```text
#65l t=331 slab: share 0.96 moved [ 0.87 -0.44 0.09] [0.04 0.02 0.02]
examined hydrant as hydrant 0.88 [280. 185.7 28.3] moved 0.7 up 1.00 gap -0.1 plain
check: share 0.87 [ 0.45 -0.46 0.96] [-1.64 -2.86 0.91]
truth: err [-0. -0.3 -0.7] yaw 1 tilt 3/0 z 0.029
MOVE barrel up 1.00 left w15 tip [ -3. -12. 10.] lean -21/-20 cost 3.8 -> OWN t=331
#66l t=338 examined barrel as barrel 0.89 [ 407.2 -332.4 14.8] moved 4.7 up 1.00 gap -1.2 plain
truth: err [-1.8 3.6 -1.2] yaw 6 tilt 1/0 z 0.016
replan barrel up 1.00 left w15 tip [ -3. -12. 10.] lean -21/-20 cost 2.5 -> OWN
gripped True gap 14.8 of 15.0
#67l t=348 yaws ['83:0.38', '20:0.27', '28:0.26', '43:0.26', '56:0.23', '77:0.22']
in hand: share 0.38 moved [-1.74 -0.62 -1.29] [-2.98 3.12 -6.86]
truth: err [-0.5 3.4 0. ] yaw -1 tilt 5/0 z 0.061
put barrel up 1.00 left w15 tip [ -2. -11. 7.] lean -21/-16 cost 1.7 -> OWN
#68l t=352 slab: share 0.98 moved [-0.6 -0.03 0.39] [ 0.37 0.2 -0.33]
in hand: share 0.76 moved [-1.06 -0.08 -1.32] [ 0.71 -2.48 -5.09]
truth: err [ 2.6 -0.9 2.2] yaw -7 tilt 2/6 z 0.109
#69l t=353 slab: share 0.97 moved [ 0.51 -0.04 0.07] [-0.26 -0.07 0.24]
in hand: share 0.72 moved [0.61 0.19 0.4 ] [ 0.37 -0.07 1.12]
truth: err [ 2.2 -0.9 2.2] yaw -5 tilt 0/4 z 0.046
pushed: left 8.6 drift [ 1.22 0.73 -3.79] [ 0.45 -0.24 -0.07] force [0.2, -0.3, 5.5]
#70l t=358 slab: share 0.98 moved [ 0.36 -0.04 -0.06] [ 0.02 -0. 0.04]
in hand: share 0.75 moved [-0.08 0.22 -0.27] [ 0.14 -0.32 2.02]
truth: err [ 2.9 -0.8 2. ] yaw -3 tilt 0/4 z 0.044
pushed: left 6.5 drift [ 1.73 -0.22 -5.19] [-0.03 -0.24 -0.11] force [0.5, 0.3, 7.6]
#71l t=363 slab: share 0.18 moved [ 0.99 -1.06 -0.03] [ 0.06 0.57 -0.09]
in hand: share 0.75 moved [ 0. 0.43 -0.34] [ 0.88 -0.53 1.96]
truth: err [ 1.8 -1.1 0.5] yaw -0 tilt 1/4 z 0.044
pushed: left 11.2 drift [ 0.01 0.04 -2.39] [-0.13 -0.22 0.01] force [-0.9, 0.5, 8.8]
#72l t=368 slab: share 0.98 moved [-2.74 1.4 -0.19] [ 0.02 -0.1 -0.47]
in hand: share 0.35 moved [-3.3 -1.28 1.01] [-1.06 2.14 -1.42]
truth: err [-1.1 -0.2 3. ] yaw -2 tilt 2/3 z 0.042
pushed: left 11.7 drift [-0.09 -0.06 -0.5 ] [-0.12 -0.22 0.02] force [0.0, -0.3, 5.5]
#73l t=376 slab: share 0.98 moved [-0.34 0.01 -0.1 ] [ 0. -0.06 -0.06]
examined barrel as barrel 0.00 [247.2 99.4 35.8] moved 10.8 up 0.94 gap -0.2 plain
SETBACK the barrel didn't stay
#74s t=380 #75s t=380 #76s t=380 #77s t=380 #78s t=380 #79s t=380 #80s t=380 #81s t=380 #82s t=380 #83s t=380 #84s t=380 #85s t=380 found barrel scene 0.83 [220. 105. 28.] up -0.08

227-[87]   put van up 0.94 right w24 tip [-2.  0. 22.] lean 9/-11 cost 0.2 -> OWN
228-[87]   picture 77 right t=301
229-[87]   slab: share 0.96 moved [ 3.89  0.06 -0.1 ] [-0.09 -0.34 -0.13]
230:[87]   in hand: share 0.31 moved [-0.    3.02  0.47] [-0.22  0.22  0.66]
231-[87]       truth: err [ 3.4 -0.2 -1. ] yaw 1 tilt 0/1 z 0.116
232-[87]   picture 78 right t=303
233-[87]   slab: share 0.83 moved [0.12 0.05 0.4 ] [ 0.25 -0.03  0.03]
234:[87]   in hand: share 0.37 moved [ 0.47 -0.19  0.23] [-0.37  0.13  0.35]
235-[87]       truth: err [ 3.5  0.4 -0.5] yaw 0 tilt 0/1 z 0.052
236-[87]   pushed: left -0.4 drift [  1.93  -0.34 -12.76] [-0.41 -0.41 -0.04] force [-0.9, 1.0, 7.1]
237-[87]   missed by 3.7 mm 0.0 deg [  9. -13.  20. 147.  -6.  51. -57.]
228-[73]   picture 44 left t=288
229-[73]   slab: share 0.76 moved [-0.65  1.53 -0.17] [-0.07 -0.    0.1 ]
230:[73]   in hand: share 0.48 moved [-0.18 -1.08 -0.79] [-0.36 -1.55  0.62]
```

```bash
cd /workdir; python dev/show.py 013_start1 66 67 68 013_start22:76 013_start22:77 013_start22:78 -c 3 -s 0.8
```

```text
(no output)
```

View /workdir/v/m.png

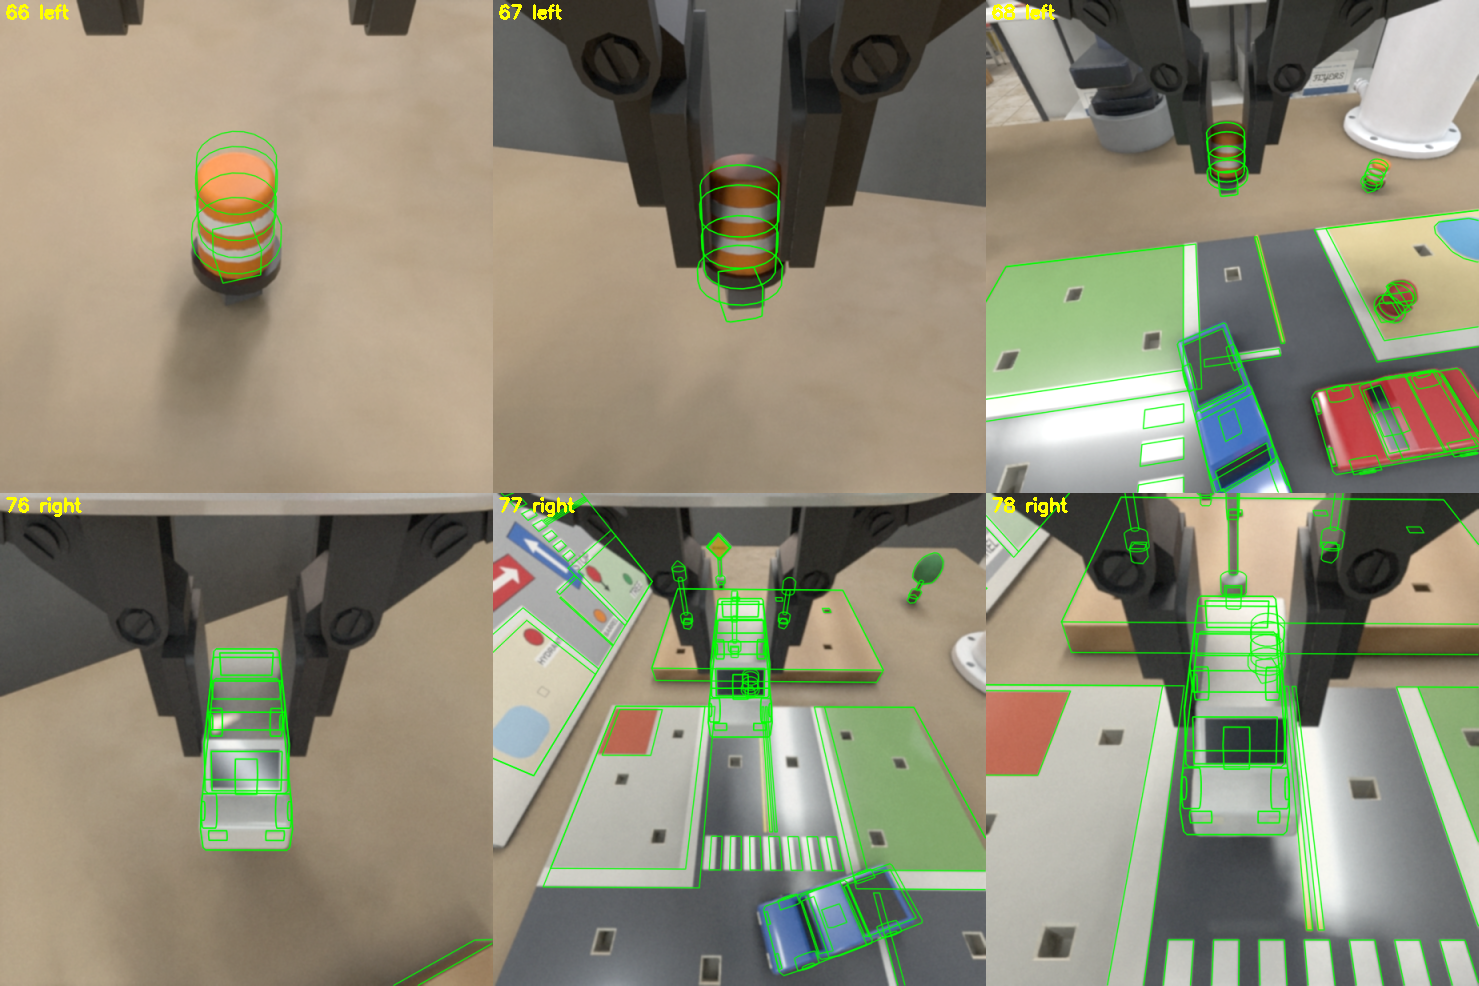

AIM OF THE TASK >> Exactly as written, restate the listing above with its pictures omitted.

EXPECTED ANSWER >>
```text
#65l t=331 slab: share 0.96 moved [ 0.87 -0.44 0.09] [0.04 0.02 0.02]
examined hydrant as hydrant 0.88 [280. 185.7 28.3] moved 0.7 up 1.00 gap -0.1 plain
check: share 0.87 [ 0.45 -0.46 0.96] [-1.64 -2.86 0.91]
truth: err [-0. -0.3 -0.7] yaw 1 tilt 3/0 z 0.029
MOVE barrel up 1.00 left w15 tip [ -3. -12. 10.] lean -21/-20 cost 3.8 -> OWN t=331
#66l t=338 examined barrel as barrel 0.89 [ 407.2 -332.4 14.8] moved 4.7 up 1.00 gap -1.2 plain
truth: err [-1.8 3.6 -1.2] yaw 6 tilt 1/0 z 0.016
replan barrel up 1.00 left w15 tip [ -3. -12. 10.] lean -21/-20 cost 2.5 -> OWN
gripped True gap 14.8 of 15.0
#67l t=348 yaws ['83:0.38', '20:0.27', '28:0.26', '43:0.26', '56:0.23', '77:0.22']
in hand: share 0.38 moved [-1.74 -0.62 -1.29] [-2.98 3.12 -6.86]
truth: err [-0.5 3.4 0. ] yaw -1 tilt 5/0 z 0.061
put barrel up 1.00 left w15 tip [ -2. -11. 7.] lean -21/-16 cost 1.7 -> OWN
#68l t=352 slab: share 0.98 moved [-0.6 -0.03 0.39] [ 0.37 0.2 -0.33]
in hand: share 0.76 moved [-1.06 -0.08 -1.32] [ 0.71 -2.48 -5.09]
truth: err [ 2.6 -0.9 2.2] yaw -7 tilt 2/6 z 0.109
#69l t=353 slab: share 0.97 moved [ 0.51 -0.04 0.07] [-0.26 -0.07 0.24]
in hand: share 0.72 moved [0.61 0.19 0.4 ] [ 0.37 -0.07 1.12]
truth: err [ 2.2 -0.9 2.2] yaw -5 tilt 0/4 z 0.046
pushed: left 8.6 drift [ 1.22 0.73 -3.79] [ 0.45 -0.24 -0.07] force [0.2, -0.3, 5.5]
#70l t=358 slab: share 0.98 moved [ 0.36 -0.04 -0.06] [ 0.02 -0. 0.04]
in hand: share 0.75 moved [-0.08 0.22 -0.27] [ 0.14 -0.32 2.02]
truth: err [ 2.9 -0.8 2. ] yaw -3 tilt 0/4 z 0.044
pushed: left 6.5 drift [ 1.73 -0.22 -5.19] [-0.03 -0.24 -0.11] force [0.5, 0.3, 7.6]
#71l t=363 slab: share 0.18 moved [ 0.99 -1.06 -0.03] [ 0.06 0.57 -0.09]
in hand: share 0.75 moved [ 0. 0.43 -0.34] [ 0.88 -0.53 1.96]
truth: err [ 1.8 -1.1 0.5] yaw -0 tilt 1/4 z 0.044
pushed: left 11.2 drift [ 0.01 0.04 -2.39] [-0.13 -0.22 0.01] force [-0.9, 0.5, 8.8]
#72l t=368 slab: share 0.98 moved [-2.74 1.4 -0.19] [ 0.02 -0.1 -0.47]
in hand: share 0.35 moved [-3.3 -1.28 1.01] [-1.06 2.14 -1.42]
truth: err [-1.1 -0.2 3. ] yaw -2 tilt 2/3 z 0.042
pushed: left 11.7 drift [-0.09 -0.06 -0.5 ] [-0.12 -0.22 0.02] force [0.0, -0.3, 5.5]
#73l t=376 slab: share 0.98 moved [-0.34 0.01 -0.1 ] [ 0. -0.06 -0.06]
examined barrel as barrel 0.00 [247.2 99.4 35.8] moved 10.8 up 0.94 gap -0.2 plain
SETBACK the barrel didn't stay
#74s t=380 #75s t=380 #76s t=380 #77s t=380 #78s t=380 #79s t=380 #80s t=380 #81s t=380 #82s t=380 #83s t=380 #84s t=380 #85s t=380 found barrel scene 0.83 [220. 105. 28.] up -0.08

227-[87]   put van up 0.94 right w24 tip [-2.  0. 22.] lean 9/-11 cost 0.2 -> OWN
228-[87]   picture 77 right t=301
229-[87]   slab: share 0.96 moved [ 3.89  0.06 -0.1 ] [-0.09 -0.34 -0.13]
230:[87]   in hand: share 0.31 moved [-0.    3.02  0.47] [-0.22  0.22  0.66]
231-[87]       truth: err [ 3.4 -0.2 -1. ] yaw 1 tilt 0/1 z 0.116
232-[87]   picture 78 right t=303
233-[87]   slab: share 0.83 moved [0.12 0.05 0.4 ] [ 0.25 -0.03  0.03]
234:[87]   in hand: share 0.37 moved [ 0.47 -0.19  0.23] [-0.37  0.13  0.35]
235-[87]       truth: err [ 3.5  0.4 -0.5] yaw 0 tilt 0/1 z 0.052
236-[87]   pushed: left -0.4 drift [  1.93  -0.34 -12.76] [-0.41 -0.41 -0.04] force [-0.9, 1.0, 7.1]
237-[87]   missed by 3.7 mm 0.0 deg [  9. -13.  20. 147.  -6.  51. -57.]
228-[73]   picture 44 left t=288
229-[73]   slab: share 0.76 moved [-0.65  1.53 -0.17] [-0.07 -0.    0.1 ]
230:[73]   in hand: share 0.48 moved [-0.18 -1.08 -0.79] [-0.36 -1.55  0.62]
```

```bash
cd /workdir; python dev/show.py 013_start1 66 67 68 013_start22:76 013_start22:77 013_start22:78 -c 3 -s 0.8
```

```text
(no output)
```

View /workdir/v/m.png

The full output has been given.